When Pilgrim Place was nearly destroyed in that devastating fire last year the many volunteers who helped with the clean up and restoration have told me that it was Pete who took the lead on the project, calling on his many areas of expertise and giving hours and hours of labor. He says he likes to see things done right and through his time and talents that project was done right.
Likewise – if you look at the bell tower here on the Meeting House you wouldn’t notice anything different about it. But last fall they discovered it was rotting away so it was taken down and put in the Buzzells’ back yard. It was Pete who figured out how to rebuild it so that the finished bell tower looks the same to us but is actually far better than new.
When all creative and urban-legend-driven efforts to keep seagulls away from the rafts and lifeguard stands failed, Pete designed the ungainly but totally effective pole-and-fishing line apparatus that has made the rafts a desirable swimming destination again.
The “Yield to Uphillers” sign at the Michigan end of Alden-Edwards Avenue?
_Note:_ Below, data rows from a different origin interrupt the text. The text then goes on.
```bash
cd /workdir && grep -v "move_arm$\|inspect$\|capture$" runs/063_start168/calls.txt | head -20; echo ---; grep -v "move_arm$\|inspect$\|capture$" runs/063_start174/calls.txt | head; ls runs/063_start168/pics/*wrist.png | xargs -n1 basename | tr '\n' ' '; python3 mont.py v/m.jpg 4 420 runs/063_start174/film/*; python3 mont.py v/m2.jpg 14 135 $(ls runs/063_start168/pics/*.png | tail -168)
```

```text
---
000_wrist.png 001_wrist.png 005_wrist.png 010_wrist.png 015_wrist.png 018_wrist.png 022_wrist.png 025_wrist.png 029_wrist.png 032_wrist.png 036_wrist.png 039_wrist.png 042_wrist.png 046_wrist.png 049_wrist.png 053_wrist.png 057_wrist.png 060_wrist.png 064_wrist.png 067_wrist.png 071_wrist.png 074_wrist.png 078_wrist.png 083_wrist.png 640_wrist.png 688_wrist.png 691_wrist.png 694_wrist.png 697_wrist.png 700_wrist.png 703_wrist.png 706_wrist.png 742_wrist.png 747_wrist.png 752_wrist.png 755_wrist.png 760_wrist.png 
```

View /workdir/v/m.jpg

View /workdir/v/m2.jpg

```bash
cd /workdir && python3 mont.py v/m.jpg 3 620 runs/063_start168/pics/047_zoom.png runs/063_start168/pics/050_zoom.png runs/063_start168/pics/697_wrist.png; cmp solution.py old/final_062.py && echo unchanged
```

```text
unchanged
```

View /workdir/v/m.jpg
A Pete Weir creation. And he has devoted hours of volunteer time to the Point Betsie restoration project as well.
I am told that he can build anything and that he can fix anything – but here is fair warning – don’t ask him to do anything with a computer! He not only can’t fix them – he seemingly can’t help disabling them!
So, Pete, we won’t ask you to fix the office computer – but we are happy to be able to “bring your light out from under the bushel” and let everyone know how much of what we take for granted is the result of your quiet efforts. I’m delighted to present this Citation to you. Your name has been engraved on the Citation Plaque at the back of the Meeting House and I know that everyone looks forward to thanking you personally after the service.